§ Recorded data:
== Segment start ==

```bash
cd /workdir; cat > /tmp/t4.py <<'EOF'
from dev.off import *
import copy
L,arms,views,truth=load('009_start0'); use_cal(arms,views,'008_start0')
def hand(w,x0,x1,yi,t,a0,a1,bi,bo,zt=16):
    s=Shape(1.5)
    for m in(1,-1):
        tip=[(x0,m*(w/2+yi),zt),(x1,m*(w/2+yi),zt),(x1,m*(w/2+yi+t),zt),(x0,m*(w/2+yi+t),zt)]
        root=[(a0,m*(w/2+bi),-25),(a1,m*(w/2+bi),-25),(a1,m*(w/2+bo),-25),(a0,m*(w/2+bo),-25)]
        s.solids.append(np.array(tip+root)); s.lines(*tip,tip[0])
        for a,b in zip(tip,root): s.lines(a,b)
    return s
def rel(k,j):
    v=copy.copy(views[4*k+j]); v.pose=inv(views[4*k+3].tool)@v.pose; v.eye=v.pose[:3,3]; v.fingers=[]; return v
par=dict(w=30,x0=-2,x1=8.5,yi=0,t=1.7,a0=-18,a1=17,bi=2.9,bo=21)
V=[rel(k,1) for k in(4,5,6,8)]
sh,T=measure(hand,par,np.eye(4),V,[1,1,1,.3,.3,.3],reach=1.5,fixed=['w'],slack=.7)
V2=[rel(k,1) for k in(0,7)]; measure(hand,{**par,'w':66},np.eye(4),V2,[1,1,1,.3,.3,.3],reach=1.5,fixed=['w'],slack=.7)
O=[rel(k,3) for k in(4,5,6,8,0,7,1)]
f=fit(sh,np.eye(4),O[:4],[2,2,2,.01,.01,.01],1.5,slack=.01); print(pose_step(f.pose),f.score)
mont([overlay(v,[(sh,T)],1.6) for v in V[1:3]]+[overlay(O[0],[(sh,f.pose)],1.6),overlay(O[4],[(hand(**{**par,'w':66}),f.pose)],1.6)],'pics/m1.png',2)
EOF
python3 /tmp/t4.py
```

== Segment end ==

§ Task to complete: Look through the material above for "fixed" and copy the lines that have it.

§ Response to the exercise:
sh,T=measure(hand,par,np.eye(4),V,[1,1,1,.3,.3,.3],reach=1.5,fixed=['w'],slack=.7)
V2=[rel(k,1) for k in(0,7)]; measure(hand,{**par,'w':66},np.eye(4),V2,[1,1,1,.3,.3,.3],reach=1.5,fixed=['w'],slack=.7)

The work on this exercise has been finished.